Trump Media and Technology Group Corp. has replaced CEO and former California Congressman Devin Nunes with Kevin McGurn, a seasoned media sales executive.
The Pittsburgh Post-Gazette is being bought by the Venetoulis Institute for Local Journalism, a nonprofit that is the parent organization of the Baltimore Banner... The British Broadcasting Corporation is axing approximately 2,000 jobs, about 10 percent of its work force... Snap, the company behind Snapchat, is also succumbing to layoff fever, announcing plans to lay off 16 percent of its employees, about 1,000 people.
CBS News Radio will go off the air on May 22, part of the axe-swinging managerial plan put into play by CBS editor-in-chief Bari Weiss... The Economist, which was first published in 1843, is changing hands.
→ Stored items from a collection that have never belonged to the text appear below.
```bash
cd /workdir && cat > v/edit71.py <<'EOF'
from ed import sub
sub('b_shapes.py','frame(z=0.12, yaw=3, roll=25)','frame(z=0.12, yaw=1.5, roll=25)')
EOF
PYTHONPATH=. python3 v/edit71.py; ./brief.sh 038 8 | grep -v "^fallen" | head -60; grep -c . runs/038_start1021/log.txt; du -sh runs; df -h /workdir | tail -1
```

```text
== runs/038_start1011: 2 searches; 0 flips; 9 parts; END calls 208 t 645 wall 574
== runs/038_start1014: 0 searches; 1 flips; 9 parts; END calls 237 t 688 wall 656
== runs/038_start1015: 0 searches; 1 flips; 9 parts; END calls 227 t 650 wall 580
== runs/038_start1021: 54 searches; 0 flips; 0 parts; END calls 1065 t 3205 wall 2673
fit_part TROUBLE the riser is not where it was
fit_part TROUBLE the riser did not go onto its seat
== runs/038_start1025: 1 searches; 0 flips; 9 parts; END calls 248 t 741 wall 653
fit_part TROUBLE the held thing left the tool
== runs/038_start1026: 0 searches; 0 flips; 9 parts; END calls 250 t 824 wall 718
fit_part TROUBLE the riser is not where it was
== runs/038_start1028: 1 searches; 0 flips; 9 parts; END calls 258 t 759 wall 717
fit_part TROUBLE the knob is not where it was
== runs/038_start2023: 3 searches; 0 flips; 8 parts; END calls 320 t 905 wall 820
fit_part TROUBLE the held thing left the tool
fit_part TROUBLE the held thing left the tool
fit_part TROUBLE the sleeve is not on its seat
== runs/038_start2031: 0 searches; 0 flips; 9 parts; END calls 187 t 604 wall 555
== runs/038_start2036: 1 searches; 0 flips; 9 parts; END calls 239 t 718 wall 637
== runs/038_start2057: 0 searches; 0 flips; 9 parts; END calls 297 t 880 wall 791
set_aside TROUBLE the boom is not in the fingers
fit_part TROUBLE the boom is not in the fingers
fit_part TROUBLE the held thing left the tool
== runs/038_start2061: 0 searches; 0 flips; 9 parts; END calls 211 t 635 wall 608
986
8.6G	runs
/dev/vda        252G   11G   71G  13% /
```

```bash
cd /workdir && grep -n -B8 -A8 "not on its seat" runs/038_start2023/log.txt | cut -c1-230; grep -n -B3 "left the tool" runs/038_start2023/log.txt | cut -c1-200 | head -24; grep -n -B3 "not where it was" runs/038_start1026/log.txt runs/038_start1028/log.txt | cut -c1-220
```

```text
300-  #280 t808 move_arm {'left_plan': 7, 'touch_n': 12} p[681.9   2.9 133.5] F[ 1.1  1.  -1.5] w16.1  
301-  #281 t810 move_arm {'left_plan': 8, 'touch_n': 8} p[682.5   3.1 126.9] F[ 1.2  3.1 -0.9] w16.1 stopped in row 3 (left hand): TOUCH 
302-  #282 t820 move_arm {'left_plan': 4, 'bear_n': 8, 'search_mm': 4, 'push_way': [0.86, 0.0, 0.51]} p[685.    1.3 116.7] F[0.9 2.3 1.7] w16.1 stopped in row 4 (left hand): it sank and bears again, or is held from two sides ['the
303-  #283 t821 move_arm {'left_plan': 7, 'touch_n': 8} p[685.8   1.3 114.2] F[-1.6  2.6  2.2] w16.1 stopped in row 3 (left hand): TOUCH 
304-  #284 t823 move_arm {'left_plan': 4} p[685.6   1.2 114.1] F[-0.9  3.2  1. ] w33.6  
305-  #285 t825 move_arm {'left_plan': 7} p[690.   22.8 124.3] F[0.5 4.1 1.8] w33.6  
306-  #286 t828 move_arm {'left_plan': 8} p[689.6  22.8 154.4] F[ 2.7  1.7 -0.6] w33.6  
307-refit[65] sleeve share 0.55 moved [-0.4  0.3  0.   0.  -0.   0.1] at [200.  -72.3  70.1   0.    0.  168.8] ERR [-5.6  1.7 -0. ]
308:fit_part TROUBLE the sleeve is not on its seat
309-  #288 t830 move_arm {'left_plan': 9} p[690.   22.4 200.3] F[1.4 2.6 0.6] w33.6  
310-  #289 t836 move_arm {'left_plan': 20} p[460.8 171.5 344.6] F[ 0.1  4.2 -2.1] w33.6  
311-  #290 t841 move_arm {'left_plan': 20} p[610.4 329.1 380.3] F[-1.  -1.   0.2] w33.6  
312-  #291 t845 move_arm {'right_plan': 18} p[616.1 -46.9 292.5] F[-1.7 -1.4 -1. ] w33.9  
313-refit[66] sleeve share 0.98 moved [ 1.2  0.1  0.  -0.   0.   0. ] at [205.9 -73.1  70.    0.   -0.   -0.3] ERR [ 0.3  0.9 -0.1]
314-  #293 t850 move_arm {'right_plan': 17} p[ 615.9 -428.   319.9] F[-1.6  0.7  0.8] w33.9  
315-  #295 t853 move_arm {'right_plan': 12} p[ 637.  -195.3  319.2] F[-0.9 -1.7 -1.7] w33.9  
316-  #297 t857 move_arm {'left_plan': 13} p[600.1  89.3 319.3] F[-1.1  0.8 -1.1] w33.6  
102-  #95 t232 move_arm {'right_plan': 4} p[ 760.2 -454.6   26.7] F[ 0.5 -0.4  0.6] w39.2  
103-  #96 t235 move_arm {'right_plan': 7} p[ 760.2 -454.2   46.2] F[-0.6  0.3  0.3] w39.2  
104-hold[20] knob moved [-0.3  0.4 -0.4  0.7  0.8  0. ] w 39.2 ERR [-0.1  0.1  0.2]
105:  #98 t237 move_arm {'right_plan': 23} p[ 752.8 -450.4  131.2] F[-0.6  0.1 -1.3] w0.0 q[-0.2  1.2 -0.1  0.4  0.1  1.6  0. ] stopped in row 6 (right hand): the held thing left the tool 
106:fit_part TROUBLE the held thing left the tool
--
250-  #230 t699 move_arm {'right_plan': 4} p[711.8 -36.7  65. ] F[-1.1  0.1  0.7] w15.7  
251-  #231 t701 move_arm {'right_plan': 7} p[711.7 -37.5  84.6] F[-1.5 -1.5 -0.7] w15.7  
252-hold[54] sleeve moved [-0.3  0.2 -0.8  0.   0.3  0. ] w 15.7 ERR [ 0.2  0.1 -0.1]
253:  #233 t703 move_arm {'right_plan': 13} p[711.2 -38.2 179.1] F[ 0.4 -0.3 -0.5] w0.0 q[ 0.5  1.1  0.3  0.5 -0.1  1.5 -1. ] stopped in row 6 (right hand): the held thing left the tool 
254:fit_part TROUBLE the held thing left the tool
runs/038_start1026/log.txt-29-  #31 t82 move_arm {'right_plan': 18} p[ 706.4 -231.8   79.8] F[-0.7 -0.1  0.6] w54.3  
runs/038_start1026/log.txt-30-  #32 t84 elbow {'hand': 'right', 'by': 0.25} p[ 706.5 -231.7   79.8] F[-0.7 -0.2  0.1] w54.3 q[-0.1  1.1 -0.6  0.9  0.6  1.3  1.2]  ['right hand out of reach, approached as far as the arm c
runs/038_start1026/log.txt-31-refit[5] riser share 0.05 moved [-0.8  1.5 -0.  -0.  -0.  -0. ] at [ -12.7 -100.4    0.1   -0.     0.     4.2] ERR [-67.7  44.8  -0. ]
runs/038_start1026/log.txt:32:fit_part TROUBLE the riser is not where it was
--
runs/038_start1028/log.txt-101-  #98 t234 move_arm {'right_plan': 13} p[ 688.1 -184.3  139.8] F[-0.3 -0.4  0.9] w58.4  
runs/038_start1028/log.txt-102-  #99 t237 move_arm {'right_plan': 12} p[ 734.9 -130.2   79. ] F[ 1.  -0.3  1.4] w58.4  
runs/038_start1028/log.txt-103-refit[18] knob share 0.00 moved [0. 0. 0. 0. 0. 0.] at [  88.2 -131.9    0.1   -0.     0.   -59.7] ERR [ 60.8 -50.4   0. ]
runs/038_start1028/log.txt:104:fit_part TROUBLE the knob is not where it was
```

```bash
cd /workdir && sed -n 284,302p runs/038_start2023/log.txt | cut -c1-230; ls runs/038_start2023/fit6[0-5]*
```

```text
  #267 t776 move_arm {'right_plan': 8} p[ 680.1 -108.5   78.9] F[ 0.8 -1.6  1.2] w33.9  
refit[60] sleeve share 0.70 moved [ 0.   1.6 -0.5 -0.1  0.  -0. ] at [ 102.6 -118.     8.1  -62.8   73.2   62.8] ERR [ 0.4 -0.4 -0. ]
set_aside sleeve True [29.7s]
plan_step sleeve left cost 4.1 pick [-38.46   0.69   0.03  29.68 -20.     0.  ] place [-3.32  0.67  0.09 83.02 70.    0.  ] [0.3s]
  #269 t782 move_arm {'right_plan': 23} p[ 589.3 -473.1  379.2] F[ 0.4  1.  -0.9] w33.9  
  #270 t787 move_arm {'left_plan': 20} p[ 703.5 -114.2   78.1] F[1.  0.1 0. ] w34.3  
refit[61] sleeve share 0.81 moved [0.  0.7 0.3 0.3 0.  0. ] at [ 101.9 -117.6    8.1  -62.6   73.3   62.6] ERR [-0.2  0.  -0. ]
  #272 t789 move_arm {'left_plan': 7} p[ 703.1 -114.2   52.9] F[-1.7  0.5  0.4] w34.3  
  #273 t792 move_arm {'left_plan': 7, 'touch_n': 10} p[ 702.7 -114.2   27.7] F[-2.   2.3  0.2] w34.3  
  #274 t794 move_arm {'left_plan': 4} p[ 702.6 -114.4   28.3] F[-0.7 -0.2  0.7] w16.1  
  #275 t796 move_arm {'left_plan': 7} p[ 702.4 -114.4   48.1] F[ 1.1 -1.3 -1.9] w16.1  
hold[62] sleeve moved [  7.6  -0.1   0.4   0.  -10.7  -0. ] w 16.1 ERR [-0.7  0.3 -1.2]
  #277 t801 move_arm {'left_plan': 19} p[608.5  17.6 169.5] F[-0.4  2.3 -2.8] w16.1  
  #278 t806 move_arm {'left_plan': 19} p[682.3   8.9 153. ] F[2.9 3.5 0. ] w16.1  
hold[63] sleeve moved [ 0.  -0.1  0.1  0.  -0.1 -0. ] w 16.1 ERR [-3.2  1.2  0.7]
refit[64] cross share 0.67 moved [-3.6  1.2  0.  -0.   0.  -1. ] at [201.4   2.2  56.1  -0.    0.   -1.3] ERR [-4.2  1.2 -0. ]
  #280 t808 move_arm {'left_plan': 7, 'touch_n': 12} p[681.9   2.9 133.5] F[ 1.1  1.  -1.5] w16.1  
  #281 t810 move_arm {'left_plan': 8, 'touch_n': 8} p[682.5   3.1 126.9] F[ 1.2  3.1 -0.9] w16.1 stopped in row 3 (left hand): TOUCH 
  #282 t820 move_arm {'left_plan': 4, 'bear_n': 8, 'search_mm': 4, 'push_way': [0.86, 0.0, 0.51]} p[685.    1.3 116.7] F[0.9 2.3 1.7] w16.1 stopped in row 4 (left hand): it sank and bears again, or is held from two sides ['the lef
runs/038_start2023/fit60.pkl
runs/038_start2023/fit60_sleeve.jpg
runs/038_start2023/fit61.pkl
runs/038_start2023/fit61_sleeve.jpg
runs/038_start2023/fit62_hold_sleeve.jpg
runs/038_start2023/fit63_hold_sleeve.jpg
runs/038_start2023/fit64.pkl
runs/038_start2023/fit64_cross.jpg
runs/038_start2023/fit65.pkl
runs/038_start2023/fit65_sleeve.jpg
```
Canadian billionaire Stephen Smith has agreed to acquire a 26.9 percent stake in the publication from Lady Lynn Forester de Rothschild, her family and family foundation... Nexstar Media Group says it has closed its acquisition of TEGNA, the broadcast, digital media and marketing services company that was formed in 2015, when the Gannett Company split into two publicly traded companies.
USA TODAY brings on Jamie Stockwell as VP of news, effective March 30. Stockwell was most recently deputy managing editor of news for the Washington Post... YouTube expands its likeness detection capabilities to a pilot group of government officials, journalists and political candidates... The AP Fund for Journalism adds 50 news organizations to its local news program, bringing the total number of participating newsrooms to 100.
Versant Media Group, the NBCUniversal cable TV spin-off, today reported its first financial results as 2025 revenues dipped 5.3 percent to $6.7B and standalone EBITDA dropped 9.1 percent to $2.2B.